Metropolitan News-Enterprise

 

Tuesday, November 30, 2004

 

Page 1

 

State High Court Upholds Death Sentence in Bay Area Murders

 

By KENNETH OFGANG, Staff Writer/Appellate Courts

 

A Vietnam veteran who told the sentencing judge he wanted to die for three murders came a step closer to getting his wish yesterday as the California Supreme Court unanimously affirmed the death sentence imposed by a Contra Costa Superior Court judge.

William James Ramos may have had a “death wish,” Justice Ming Chin wrote for the high court. But he was competent to plead guilty, admit the multiple-murder special circumstance, and proceed directly to a capital sentencing trial, the justice concluded.

A jury found that Ramos should die for the murders of his girlfriend and the sister and daughter of his ex-girlfriend, all of whom where shot to death over a two-day period in March 1991.

Prosecution’s Case

At the penalty trial, prosecutors presented evidence of all three murders, of three prior felonies for which Ramos had been convicted—the attempted murder of a woman who dealt cards in a Reno casino after she broke up with him in 1976, a 1979 armed battery in the Reno area, and felony drunk driving in Sacramento in 1990—and of three uncharged episodes of criminal violence.

The last incident occurred while he was in jail awaiting trial for the murders. Ramos allegedly attacked one of his jailers, breaking his thumb, and later threatened to kill him.

After that episode, jail officials decided he was too dangerous to house, and he was transferred to San Quentin until the start of his trial.

Paranoid Disorder

A psychiatrist testified that Ramos suffered from a paranoid personality disorder, due to factors including an abusive childhood—his aunt testified that his mother beat him and his brother, and later committed suicide—and his wartime experiences. But the doctor also testified that he knew what he was doing.

Ramos was on probation at the time of the murders, a result of the drunk driving case, and police found his girlfriend’s body and other physical evidence of the murders in a warrantless search of his home. Before he pled guilty, Judge James Marchiano—since elevated to the First District Court of Appeal—denied his motion to suppress, ruling that there was a legitimate probation search.

Chin, writing for the high court, agreed.

“The facts known to the police when they undertook the probation search provide ample support for the intrusion on defendant’s privacy,” the justice wrote. He cited evidence that Mary Cagle, the defendant’s former wife, arrived at the scene shortly after her daughter was shot and saw Ramos driving away; that Ramos was bitter over the couple’s divorce; and that Ramos had called Cagle after her daughter was killed and left a message on her machine admitting he had killed her sister.

Defendant Held Competent

Chin said there was no need for Marchiano to hold a competency hearing, either  before or after accepting the guilty plea. A defendant’s willingness to plead guilty to a capital charge does not, in and of itself, raise a doubt as to his ability to assist counsel in his defense, the justice wrote, and there was no other evidence to suggest a lack of competency as a matter of law.

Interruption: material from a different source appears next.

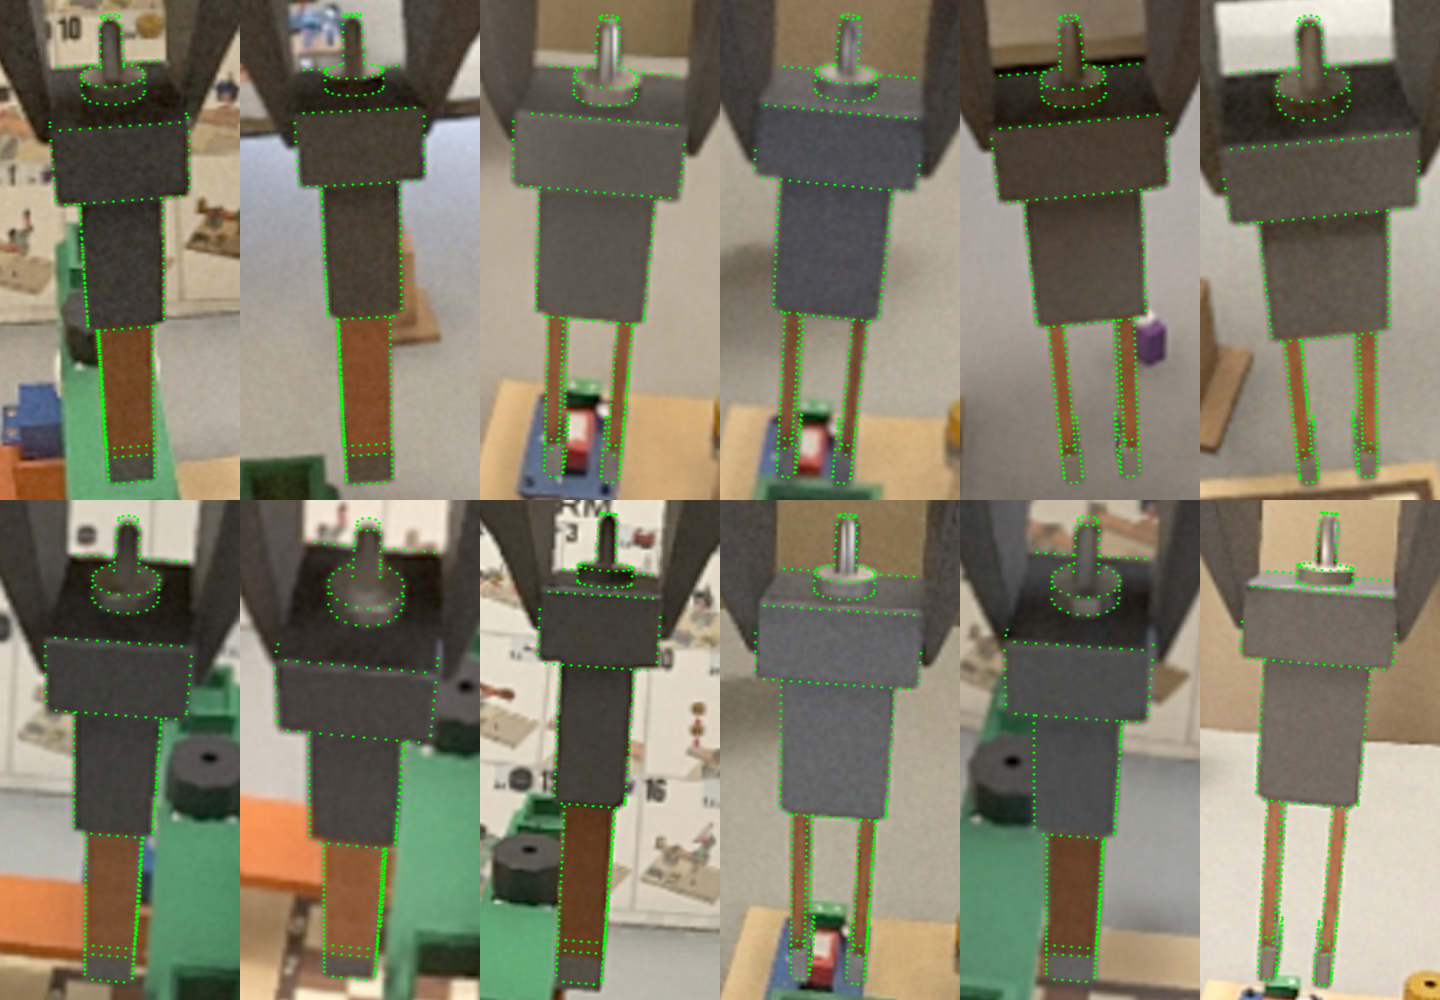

The justice rejected the argument that Marchiano erred in relying on his own observations of the defendant’s demeanor in determining he was competent. While it would have been error to base a competency finding and such observation alone, Chin explained, a trial judge may consider the behavior exhibited by the defendant in the courtroom along with other available evidence in making a determination.

Chin also rejected the claim that the defendant’s rights were violated when the trial judge, balancing the defendant’s right to a fair trial against the privilege granted to journalists under the Shield Law, limited the defense cross-examination of a reporter for the Antioch Daily Ledger Post Dispatch.

The reporter, William Hutchinson, was subpoenaed by prosecutors to testify about an article based on a jailhouse interview. Hutchinson quoted the defendant as saying he expected to get the death penalty, that there was “a lot of evidence” against him, that he “weighed all that [the evidence and the possibility of capital punishment] before I did anything,” and that “if you push my button, then whatever happens, happens.”

A motion to quash the subpoena was denied after prosecutors assured the judge they would only question the reporter about matters outside the scope of the privilege, which protects anonymous sources and unpublished material. Hutchinson then testified that he did not independently recall the interview, but that he believed at the time of publication that everything in the article was accurate.

Marchiano ruled the defense could question Hutchinson about the defendant’s demeanor, mental status, and the manner in which the defendant answered questions, but could not compel him to produce his notes.

Chin said the trial judge did not abuse his discretion in handling the matter that way. The defendant, Chin wrote, made no showing that Marchiano’s ruling in any way “negatively influenced his ability to present a defense or receive assistance from counsel, or in any way changed his defense or the context of Hutchinson’s testimony.”

The case is People v. Ramos, 04 S.O.S. 6115.